Will COVAX exist after this pandemic?
“My own belief, if COVID-19 vaccines are required, we are likely to fold that into routine vaccines. We want to get out of emergency mode and it would be like [providing] countries with [any] other vaccines. We would try to [make it routine]. Whether COVAX would exist or not is still being discussed,” informs Berkley.
Question from Esther Nakkazi, media trainer, science and technology journalist (Uganda): Would COVAX buy vaccines from local African manufacturers, this is a concern that Africa has?
“We welcome more manufacturing of vaccines on the African continent, and we would be delighted to purchase those vaccines,” says Berkley. There’s a couple of caveats here, he says, first of all, our long term goal is supply security, so what we will do is pay for different manufacturers including some that might be more expensive. He adds that they have to be WHO pre-qualified and meet global standards, so one of the questions now will be which vaccines will these new manufacturers make. There are already a lot of COVID-19 vaccines so there might be an eventual over supply which means other vaccines should be manufactured, states Berkley.
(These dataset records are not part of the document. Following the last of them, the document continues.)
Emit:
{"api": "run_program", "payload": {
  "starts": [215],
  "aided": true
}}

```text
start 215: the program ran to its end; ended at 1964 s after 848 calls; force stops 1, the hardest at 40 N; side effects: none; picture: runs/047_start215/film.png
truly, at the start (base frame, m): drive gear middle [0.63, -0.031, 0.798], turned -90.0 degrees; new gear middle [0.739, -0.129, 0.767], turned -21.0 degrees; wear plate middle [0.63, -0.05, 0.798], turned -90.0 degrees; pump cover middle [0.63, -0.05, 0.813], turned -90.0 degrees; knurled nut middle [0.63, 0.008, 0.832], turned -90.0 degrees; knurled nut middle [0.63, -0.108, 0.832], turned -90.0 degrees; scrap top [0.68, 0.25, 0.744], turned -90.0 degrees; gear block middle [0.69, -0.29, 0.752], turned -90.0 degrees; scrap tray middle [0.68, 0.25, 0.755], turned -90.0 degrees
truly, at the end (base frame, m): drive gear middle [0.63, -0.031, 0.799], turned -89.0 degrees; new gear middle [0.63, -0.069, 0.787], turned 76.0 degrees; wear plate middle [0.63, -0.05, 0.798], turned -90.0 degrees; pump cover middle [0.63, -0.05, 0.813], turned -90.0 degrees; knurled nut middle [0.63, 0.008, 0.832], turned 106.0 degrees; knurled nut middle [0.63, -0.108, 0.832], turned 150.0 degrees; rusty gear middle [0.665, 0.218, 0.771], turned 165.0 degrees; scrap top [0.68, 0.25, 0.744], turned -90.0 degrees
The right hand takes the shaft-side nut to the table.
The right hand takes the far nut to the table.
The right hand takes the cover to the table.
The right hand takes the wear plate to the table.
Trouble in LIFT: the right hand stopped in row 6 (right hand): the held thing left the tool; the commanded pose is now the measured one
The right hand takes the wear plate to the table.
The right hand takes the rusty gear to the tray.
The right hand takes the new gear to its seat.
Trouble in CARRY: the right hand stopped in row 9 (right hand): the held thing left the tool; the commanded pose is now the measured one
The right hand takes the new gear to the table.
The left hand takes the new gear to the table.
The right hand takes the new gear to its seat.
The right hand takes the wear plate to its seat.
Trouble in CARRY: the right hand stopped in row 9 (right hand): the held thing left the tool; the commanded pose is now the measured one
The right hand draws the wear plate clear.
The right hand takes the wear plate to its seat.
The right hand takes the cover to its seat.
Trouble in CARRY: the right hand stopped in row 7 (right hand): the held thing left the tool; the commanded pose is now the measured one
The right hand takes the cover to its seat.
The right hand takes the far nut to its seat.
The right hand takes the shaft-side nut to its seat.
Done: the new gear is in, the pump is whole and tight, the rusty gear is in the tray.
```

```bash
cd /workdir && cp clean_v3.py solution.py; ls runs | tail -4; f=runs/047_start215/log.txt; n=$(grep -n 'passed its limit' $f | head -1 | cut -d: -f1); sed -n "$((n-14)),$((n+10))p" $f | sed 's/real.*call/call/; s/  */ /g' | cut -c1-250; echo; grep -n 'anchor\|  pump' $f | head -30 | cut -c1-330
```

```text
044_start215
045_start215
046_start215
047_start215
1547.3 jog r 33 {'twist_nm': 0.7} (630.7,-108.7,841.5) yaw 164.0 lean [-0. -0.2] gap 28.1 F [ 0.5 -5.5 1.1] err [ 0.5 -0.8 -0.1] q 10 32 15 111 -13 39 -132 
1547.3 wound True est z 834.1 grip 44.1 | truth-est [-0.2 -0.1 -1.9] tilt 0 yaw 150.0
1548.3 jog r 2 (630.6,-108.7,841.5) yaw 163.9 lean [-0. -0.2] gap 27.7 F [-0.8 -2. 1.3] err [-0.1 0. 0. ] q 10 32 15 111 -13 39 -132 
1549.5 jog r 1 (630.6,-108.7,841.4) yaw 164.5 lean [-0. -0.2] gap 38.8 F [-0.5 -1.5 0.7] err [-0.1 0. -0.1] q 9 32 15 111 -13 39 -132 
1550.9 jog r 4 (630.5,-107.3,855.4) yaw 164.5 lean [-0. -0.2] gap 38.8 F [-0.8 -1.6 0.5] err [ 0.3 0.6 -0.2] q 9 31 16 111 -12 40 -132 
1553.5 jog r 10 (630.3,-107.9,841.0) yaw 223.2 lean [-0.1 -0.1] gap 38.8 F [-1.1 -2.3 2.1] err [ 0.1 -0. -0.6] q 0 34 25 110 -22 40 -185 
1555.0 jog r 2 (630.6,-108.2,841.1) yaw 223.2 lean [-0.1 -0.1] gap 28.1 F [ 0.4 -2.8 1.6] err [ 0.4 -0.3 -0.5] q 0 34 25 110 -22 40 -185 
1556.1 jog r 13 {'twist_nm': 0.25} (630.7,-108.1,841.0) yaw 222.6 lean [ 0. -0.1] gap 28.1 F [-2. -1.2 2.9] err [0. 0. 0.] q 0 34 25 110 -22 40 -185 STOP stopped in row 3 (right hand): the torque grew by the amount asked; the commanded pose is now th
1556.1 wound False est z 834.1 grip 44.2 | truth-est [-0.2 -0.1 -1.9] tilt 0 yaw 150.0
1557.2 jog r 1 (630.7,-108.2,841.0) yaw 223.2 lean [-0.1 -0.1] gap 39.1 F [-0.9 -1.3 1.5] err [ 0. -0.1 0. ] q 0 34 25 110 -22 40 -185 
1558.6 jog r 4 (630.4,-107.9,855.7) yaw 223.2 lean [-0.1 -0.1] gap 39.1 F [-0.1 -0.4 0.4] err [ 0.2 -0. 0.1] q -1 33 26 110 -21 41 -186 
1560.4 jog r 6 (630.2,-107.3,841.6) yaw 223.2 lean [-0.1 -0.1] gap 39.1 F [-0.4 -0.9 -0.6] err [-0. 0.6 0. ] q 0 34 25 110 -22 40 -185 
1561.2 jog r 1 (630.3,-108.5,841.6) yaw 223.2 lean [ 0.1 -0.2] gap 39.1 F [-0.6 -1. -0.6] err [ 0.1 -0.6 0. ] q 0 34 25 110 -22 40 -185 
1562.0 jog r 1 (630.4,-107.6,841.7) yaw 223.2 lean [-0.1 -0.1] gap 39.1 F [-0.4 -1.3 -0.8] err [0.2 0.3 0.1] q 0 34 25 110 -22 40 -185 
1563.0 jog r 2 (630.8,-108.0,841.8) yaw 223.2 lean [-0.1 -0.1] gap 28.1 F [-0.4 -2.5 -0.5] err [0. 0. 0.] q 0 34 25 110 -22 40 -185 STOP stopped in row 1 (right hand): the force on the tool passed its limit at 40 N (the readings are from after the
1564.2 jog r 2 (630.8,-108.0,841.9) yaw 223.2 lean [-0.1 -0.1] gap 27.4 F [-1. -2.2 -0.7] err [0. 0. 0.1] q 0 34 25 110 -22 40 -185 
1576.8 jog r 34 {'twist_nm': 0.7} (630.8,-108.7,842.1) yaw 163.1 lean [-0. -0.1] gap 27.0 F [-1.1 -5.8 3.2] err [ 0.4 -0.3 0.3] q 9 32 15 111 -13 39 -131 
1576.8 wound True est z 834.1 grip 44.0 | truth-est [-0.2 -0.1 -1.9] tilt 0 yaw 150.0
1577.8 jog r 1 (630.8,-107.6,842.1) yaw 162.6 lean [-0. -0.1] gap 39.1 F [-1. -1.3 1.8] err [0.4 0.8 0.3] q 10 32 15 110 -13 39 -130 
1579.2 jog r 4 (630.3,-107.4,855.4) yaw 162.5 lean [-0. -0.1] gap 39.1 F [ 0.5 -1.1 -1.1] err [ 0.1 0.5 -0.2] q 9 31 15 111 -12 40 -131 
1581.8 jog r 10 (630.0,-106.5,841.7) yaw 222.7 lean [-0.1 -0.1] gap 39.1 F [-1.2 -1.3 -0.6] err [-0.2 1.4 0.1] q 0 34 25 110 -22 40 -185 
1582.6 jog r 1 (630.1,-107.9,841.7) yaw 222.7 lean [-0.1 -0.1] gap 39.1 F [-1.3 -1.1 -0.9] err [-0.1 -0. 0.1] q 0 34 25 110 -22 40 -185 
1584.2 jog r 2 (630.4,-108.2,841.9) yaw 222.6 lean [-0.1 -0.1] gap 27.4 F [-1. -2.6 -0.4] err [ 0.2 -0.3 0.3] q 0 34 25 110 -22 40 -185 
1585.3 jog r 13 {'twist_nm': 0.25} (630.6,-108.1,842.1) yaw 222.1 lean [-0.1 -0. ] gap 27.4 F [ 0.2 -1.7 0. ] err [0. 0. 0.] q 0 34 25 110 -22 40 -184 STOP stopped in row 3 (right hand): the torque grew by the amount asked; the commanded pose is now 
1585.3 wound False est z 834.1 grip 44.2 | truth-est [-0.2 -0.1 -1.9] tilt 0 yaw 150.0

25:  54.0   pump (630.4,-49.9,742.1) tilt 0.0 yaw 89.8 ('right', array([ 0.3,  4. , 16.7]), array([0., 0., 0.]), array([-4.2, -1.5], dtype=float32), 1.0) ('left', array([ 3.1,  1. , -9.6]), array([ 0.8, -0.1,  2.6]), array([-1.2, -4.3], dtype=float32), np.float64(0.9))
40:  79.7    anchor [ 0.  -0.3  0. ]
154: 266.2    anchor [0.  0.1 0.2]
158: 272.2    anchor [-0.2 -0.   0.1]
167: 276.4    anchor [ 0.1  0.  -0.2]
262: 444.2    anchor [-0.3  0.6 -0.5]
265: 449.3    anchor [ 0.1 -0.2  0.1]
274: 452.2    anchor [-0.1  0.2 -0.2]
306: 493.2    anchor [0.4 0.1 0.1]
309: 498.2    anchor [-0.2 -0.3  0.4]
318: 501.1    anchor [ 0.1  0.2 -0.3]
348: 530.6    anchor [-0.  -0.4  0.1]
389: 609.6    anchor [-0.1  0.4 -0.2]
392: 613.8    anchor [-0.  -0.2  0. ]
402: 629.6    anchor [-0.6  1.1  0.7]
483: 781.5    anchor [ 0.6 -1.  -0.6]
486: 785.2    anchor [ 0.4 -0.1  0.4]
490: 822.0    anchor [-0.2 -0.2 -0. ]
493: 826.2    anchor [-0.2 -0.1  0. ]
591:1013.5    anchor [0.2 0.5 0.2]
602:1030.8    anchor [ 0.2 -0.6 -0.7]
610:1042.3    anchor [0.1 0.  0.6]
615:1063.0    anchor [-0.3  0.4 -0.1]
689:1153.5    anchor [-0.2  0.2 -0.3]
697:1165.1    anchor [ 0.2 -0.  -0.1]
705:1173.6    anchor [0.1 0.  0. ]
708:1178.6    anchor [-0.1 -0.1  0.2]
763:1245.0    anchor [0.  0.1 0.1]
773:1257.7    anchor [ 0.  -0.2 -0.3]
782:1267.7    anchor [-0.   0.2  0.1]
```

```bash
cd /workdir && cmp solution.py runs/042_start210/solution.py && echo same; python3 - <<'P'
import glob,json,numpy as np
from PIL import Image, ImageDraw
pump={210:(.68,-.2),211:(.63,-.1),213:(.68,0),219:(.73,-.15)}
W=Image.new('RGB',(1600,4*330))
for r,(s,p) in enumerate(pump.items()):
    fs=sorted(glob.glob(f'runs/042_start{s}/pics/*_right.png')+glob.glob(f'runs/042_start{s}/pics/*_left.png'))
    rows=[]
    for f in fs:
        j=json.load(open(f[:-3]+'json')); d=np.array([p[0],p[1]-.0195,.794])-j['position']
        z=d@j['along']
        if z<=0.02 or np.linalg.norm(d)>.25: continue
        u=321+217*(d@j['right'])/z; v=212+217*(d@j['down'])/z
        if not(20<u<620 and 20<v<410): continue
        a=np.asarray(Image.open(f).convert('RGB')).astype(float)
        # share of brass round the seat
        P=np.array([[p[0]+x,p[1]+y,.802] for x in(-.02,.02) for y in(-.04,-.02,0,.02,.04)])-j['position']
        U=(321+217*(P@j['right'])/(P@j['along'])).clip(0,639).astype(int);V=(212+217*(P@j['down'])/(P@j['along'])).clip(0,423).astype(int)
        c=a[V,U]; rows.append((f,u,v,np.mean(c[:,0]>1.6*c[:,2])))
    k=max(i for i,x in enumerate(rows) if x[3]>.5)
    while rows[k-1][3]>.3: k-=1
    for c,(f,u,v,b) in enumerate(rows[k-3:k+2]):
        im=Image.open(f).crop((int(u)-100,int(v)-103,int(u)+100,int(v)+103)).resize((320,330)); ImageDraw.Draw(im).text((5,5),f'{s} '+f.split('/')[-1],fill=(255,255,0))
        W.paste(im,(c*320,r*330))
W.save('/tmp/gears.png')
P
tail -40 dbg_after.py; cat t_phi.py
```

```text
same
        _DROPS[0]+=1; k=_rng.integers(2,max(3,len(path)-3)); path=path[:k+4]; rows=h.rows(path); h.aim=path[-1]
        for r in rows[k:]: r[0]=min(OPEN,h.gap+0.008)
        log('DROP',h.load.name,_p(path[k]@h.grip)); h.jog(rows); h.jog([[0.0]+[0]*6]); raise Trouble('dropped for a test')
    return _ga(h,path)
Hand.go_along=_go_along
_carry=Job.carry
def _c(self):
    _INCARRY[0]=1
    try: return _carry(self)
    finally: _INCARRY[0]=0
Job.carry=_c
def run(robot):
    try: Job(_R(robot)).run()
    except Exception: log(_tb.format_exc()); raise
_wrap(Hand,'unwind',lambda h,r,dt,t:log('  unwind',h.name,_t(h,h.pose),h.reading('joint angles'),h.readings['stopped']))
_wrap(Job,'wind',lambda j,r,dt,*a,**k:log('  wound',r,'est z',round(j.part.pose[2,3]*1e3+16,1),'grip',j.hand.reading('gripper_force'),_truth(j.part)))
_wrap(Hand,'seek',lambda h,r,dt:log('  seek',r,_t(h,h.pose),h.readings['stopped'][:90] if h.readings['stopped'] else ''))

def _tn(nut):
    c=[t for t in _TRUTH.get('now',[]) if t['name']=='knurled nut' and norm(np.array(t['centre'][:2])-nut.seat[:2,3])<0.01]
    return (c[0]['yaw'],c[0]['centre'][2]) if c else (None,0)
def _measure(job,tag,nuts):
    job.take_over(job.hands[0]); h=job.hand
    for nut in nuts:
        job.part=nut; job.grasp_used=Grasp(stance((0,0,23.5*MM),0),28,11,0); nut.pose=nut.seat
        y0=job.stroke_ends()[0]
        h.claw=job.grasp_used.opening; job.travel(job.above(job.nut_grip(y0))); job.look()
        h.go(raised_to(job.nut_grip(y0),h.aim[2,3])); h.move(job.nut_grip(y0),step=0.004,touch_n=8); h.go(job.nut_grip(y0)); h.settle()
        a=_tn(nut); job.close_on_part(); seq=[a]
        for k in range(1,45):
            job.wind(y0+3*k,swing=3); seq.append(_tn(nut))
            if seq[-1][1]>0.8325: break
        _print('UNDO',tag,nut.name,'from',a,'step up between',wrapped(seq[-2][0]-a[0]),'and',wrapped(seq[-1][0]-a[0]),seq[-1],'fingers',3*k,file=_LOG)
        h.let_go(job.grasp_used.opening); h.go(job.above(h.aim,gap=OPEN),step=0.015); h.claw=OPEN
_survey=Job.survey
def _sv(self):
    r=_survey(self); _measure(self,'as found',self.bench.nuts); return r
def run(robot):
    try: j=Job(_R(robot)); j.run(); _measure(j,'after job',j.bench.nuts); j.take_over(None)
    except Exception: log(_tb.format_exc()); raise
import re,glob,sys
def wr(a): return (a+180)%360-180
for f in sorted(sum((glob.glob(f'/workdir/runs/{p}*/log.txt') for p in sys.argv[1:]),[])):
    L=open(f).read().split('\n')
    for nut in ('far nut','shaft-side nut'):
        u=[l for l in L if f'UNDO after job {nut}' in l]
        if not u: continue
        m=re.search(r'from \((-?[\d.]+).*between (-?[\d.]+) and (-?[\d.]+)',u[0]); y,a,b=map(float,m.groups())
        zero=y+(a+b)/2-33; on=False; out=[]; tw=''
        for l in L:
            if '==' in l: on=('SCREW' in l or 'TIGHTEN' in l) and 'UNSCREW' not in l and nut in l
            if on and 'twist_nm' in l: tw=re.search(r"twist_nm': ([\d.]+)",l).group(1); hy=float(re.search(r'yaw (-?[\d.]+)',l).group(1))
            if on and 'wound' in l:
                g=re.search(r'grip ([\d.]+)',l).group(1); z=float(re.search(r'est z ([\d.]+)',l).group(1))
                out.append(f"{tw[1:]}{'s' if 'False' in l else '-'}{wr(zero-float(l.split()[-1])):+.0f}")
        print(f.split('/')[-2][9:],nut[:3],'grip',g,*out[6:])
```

Question from Graziella Almendral, Internews Pandemic Media Mentor, journalist (Spain):
In 2021, LAC was one of the top regions globally for reported COVID-19 deaths, [and] vaccines weren’t arriving in early 2021. This situation created political tensions and vaccine hesitancy as many people did not understand why they weren’t receiving vaccines. Is COVAX assessing epidemiological scenarios in addition to equity factors when programming vaccine deliveries as some governments requested?
“PAHO, unlike other WHO regions, is different,“ says Berkley. “We work with Unicef to deliver vaccines in other regions but we work with PAHO in LAC. Our goal ultimately is to serve every country and get them the doses they need.” Berkley explains that in LAC, many of countries are higher income countries and do not form part of the advanced market commitment, don’t have the donor funds, and therefore in our discussions with them, they are so-called self-financing participants meaning they can buy doses through COVAX if they want but they can also buy doses bilaterally.